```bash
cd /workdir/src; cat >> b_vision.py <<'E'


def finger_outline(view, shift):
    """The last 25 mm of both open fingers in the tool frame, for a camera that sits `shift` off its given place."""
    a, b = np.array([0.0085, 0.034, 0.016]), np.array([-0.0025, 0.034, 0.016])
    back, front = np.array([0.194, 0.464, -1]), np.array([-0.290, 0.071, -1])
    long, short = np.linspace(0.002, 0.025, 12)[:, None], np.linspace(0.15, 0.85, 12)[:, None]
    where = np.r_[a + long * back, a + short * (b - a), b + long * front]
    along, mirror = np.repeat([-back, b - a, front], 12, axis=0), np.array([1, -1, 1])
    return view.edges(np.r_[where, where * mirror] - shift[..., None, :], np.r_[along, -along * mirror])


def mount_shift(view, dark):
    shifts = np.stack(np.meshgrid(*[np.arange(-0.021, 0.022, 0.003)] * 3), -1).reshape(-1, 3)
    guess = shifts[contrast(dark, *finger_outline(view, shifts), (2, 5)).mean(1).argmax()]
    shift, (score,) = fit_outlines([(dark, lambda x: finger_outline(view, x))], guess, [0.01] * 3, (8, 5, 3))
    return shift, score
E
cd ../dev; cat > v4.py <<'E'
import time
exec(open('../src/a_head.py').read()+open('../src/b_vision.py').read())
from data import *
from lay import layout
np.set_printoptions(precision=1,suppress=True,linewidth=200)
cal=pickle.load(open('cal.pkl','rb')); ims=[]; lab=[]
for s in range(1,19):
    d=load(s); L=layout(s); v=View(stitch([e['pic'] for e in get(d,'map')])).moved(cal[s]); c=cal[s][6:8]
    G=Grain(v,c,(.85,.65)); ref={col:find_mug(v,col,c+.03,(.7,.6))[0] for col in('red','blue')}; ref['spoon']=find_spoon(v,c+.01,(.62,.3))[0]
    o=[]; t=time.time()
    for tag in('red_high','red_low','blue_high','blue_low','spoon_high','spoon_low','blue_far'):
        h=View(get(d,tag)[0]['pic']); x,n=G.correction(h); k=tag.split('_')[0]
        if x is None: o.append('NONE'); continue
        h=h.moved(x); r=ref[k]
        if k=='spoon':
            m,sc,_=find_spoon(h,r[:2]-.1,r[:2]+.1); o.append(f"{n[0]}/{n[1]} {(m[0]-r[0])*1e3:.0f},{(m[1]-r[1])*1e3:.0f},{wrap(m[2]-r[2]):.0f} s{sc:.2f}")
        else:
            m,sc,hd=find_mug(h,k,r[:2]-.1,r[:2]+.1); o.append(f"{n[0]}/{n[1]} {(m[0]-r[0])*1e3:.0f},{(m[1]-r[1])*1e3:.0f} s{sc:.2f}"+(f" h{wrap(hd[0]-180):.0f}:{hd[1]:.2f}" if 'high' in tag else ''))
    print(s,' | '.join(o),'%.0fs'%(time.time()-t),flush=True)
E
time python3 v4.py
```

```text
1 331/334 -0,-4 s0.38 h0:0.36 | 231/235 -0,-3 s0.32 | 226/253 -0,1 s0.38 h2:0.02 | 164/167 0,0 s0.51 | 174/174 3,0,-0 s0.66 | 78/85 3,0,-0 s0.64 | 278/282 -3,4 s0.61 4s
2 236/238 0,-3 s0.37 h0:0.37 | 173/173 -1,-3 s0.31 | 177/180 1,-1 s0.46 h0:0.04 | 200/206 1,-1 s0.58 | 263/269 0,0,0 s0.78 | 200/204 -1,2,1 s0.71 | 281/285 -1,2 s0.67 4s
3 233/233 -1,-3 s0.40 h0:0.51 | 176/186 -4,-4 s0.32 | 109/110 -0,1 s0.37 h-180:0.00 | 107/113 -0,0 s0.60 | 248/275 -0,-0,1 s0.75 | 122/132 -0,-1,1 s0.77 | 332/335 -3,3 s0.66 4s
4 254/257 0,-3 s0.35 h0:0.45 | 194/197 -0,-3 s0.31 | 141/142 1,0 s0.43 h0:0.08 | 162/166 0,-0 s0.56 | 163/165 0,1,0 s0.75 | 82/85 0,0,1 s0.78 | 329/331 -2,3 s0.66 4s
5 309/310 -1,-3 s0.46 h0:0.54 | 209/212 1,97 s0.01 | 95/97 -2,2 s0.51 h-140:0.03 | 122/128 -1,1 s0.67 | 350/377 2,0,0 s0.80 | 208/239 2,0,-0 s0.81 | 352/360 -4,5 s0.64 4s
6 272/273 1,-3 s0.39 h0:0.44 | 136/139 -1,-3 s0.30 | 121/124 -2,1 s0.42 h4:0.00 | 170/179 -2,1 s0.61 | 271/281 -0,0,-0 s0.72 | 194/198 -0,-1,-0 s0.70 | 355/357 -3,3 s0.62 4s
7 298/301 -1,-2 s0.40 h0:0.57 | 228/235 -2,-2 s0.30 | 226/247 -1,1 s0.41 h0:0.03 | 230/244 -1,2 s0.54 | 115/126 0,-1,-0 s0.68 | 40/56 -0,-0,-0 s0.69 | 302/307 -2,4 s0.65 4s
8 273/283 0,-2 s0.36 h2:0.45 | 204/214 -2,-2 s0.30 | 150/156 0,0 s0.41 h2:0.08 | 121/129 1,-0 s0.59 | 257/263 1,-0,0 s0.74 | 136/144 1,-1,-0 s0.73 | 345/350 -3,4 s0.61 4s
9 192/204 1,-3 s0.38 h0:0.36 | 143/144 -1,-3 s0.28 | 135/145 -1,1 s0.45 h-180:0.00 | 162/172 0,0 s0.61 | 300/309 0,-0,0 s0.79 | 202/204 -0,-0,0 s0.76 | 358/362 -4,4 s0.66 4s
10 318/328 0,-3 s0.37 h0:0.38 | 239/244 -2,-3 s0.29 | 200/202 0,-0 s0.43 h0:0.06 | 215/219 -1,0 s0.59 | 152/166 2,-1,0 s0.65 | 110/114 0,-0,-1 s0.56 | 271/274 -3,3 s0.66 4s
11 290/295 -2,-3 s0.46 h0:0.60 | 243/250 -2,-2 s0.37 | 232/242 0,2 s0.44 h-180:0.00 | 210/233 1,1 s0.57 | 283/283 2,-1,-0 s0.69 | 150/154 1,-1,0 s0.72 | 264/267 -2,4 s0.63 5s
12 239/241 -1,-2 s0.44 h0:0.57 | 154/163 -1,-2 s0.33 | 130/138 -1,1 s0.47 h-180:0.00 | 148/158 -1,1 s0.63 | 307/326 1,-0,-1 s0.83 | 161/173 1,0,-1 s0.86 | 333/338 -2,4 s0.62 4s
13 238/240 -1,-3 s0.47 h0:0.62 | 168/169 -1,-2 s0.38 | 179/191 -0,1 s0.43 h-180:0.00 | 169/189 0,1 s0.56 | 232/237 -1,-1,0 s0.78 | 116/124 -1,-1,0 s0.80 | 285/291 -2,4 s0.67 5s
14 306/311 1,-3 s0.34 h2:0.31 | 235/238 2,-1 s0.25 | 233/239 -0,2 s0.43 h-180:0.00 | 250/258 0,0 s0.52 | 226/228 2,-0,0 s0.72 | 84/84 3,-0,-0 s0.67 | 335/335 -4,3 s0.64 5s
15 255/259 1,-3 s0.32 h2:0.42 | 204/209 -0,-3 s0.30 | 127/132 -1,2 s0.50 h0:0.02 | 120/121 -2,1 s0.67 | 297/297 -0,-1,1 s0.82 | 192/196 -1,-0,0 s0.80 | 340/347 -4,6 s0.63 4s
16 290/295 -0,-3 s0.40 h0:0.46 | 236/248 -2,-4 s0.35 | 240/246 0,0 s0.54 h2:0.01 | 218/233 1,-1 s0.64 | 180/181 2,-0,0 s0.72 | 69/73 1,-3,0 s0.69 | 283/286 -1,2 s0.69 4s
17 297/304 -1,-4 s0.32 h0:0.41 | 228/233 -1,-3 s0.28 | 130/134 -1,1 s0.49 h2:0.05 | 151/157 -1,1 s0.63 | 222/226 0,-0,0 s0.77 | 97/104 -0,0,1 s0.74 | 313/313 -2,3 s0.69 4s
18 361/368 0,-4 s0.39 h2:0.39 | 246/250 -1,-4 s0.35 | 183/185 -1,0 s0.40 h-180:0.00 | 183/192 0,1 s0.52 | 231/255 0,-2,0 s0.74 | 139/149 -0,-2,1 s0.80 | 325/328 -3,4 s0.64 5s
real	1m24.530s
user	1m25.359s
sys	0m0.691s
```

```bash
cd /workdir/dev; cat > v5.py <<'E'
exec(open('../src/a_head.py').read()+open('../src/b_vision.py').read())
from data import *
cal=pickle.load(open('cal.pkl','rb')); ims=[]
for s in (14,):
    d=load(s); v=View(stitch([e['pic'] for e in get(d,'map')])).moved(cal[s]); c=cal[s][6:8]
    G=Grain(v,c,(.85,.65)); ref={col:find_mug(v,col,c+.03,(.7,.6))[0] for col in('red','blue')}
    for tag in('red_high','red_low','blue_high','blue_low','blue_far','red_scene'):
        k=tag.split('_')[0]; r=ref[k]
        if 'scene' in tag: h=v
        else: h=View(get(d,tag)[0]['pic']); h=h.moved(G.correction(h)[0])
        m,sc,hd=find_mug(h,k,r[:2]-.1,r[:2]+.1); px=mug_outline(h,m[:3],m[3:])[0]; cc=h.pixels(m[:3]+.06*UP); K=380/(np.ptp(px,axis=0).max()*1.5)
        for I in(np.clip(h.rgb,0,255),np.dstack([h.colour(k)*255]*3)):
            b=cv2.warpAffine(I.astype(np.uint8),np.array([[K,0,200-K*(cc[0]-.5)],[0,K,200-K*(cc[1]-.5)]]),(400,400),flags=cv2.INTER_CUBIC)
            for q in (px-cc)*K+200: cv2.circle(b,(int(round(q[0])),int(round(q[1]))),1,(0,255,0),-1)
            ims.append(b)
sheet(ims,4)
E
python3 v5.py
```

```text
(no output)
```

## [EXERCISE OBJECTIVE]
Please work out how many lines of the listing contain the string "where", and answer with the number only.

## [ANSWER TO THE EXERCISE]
2